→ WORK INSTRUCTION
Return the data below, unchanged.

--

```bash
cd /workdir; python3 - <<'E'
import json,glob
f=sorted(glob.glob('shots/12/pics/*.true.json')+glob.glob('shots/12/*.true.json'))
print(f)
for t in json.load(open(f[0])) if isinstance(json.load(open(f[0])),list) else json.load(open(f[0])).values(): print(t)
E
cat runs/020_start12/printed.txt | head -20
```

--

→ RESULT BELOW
```bash
cd /workdir; python3 - <<'E'
import json,glob
f=sorted(glob.glob('shots/12/pics/*.true.json')+glob.glob('shots/12/*.true.json'))
print(f)
for t in json.load(open(f[0])) if isinstance(json.load(open(f[0])),list) else json.load(open(f[0])).values(): print(t)
E
cat runs/020_start12/printed.txt | head -20
```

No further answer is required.